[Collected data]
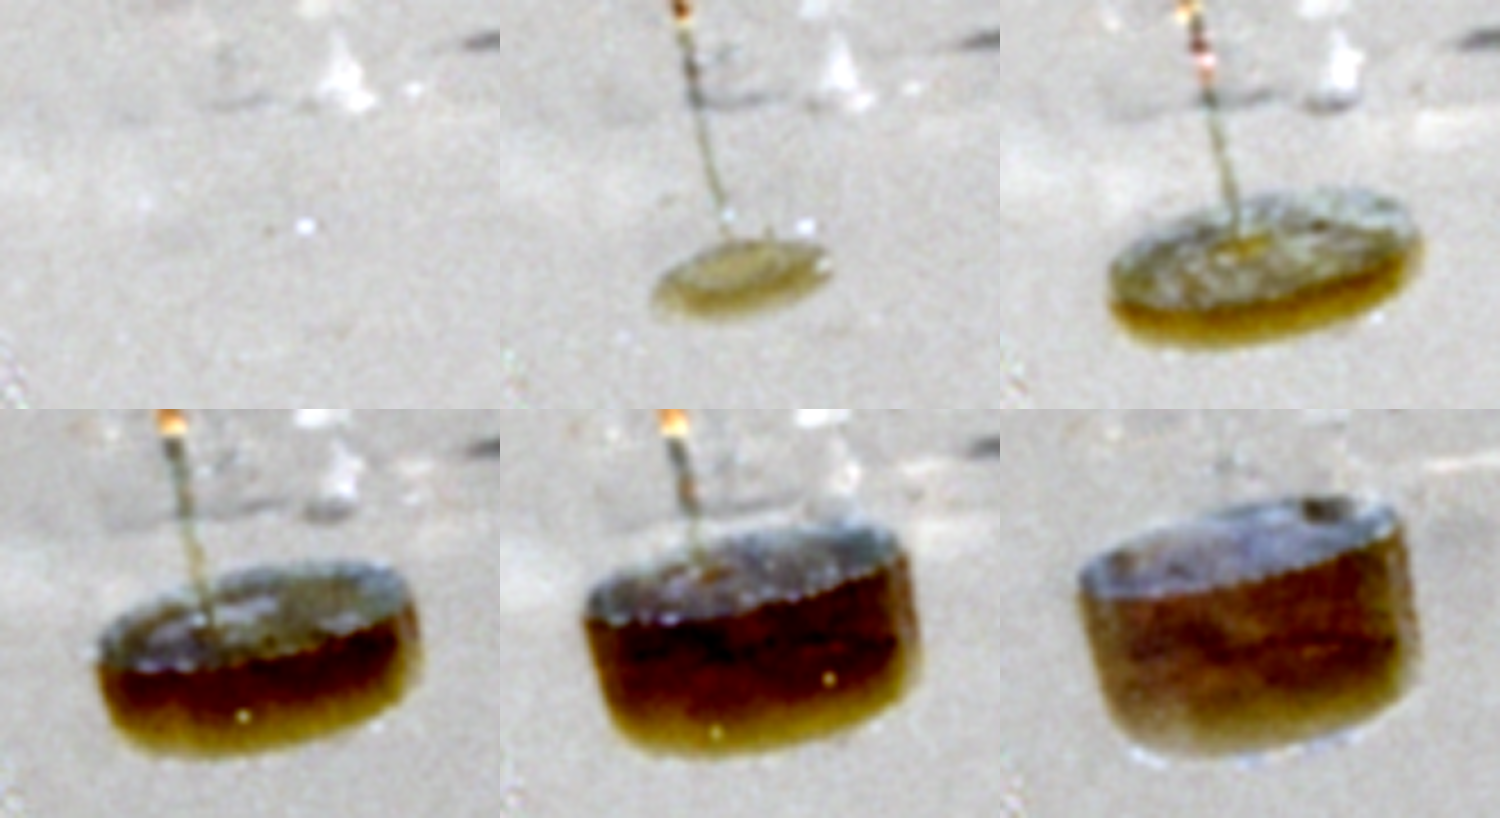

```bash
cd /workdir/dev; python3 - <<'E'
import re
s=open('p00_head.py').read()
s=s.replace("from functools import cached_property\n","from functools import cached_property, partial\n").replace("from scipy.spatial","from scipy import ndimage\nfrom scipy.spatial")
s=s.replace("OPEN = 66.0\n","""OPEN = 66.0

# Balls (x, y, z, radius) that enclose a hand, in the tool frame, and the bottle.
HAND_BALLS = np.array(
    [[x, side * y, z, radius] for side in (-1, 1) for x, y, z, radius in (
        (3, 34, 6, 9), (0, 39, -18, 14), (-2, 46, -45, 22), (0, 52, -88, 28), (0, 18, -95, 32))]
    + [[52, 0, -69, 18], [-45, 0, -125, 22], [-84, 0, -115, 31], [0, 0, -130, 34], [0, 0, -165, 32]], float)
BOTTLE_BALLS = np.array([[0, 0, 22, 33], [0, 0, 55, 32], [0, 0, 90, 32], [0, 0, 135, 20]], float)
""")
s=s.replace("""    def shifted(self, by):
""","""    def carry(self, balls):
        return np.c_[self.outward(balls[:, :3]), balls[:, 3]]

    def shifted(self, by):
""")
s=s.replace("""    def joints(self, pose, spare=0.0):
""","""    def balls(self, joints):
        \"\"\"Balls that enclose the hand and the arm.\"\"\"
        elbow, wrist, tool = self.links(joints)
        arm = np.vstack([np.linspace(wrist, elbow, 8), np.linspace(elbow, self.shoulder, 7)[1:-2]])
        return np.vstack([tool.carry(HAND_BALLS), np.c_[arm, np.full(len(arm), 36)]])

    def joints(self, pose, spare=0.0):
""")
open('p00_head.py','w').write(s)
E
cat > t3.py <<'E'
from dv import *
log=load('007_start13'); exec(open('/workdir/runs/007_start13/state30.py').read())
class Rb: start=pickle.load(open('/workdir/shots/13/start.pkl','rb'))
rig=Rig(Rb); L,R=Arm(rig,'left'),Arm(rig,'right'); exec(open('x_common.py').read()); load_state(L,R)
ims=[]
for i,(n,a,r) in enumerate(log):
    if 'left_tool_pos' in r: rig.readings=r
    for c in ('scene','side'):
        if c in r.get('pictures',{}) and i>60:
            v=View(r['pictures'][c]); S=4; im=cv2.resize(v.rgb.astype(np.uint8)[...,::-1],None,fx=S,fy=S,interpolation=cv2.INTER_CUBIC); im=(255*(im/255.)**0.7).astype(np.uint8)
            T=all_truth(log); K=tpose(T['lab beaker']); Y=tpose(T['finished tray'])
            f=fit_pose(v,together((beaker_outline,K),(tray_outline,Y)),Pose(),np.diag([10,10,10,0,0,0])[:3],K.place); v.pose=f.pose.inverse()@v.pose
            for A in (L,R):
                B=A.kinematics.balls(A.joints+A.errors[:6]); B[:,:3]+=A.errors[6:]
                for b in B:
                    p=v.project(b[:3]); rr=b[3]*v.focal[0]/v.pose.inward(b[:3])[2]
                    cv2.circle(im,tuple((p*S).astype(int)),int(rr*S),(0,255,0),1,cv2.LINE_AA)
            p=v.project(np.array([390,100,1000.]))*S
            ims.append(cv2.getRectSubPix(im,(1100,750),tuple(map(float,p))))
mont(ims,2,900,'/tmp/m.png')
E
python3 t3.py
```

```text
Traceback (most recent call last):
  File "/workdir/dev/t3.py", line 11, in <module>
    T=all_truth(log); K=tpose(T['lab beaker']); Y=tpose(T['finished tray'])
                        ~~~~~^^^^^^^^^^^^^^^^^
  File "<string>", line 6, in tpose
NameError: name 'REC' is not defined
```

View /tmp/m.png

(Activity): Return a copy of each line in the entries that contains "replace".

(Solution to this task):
s=s.replace("from functools import cached_property\n","from functools import cached_property, partial\n").replace("from scipy.spatial","from scipy import ndimage\nfrom scipy.spatial")
s=s.replace("OPEN = 66.0\n","""OPEN = 66.0
s=s.replace("""    def shifted(self, by):
s=s.replace("""    def joints(self, pose, spare=0.0):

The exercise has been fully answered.